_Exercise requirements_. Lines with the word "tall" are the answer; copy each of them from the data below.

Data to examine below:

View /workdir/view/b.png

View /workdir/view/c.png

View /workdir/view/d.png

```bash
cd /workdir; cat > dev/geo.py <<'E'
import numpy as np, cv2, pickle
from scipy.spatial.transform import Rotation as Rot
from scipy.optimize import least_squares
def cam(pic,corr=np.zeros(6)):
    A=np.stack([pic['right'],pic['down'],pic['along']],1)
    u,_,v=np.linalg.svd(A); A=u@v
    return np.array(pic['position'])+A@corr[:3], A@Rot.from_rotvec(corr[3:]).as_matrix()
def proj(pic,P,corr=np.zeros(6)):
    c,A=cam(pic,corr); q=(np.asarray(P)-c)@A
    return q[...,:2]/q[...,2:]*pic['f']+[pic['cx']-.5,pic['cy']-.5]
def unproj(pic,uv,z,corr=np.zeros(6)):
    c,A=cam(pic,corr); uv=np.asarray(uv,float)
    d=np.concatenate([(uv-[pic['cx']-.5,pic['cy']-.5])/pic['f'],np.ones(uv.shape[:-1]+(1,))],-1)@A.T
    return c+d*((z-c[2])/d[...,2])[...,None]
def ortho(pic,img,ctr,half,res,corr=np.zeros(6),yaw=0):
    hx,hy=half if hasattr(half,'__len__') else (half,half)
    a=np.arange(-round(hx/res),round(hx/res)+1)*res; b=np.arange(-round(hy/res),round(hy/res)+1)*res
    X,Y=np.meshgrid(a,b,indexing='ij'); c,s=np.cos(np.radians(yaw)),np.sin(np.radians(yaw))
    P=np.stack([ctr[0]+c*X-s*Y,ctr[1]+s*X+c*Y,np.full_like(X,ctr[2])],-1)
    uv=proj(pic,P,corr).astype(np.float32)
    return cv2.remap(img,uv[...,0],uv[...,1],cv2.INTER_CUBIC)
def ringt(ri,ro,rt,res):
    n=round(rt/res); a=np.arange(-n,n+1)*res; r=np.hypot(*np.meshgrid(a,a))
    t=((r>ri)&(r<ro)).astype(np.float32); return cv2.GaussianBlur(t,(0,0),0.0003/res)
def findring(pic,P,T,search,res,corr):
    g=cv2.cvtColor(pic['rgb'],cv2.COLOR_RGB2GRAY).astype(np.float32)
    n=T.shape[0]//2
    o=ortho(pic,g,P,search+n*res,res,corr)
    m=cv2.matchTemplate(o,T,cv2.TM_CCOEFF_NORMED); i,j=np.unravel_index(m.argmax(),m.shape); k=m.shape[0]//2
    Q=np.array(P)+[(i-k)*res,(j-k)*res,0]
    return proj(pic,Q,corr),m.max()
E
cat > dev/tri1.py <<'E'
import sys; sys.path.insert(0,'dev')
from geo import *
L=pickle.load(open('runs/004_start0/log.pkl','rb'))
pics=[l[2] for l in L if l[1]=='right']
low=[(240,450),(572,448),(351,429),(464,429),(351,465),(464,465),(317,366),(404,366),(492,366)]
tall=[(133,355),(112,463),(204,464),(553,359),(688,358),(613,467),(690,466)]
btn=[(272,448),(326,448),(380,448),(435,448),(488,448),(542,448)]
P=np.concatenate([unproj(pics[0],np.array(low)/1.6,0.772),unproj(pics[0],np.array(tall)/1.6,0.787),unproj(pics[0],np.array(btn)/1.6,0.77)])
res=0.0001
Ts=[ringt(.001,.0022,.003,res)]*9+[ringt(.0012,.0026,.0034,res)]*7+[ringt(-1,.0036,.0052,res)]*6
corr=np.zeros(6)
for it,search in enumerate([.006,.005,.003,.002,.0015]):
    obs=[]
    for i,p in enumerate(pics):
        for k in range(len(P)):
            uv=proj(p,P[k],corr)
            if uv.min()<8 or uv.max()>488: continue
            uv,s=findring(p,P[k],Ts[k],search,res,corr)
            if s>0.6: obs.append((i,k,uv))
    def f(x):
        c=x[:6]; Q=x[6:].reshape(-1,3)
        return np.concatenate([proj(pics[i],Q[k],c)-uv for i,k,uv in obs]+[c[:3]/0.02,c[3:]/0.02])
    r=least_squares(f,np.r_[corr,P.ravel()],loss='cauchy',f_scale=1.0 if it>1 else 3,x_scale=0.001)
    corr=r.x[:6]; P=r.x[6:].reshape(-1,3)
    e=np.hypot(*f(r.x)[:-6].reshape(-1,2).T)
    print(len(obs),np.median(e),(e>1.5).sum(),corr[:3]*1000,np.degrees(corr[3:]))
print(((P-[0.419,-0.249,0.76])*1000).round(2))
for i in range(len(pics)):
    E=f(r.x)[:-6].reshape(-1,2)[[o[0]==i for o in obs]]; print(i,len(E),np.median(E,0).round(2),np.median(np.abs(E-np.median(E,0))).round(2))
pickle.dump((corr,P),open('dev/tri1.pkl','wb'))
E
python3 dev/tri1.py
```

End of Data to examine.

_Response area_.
tall=[(133,355),(112,463),(204,464),(553,359),(688,358),(613,467),(690,466)]
P=np.concatenate([unproj(pics[0],np.array(low)/1.6,0.772),unproj(pics[0],np.array(tall)/1.6,0.787),unproj(pics[0],np.array(btn)/1.6,0.77)])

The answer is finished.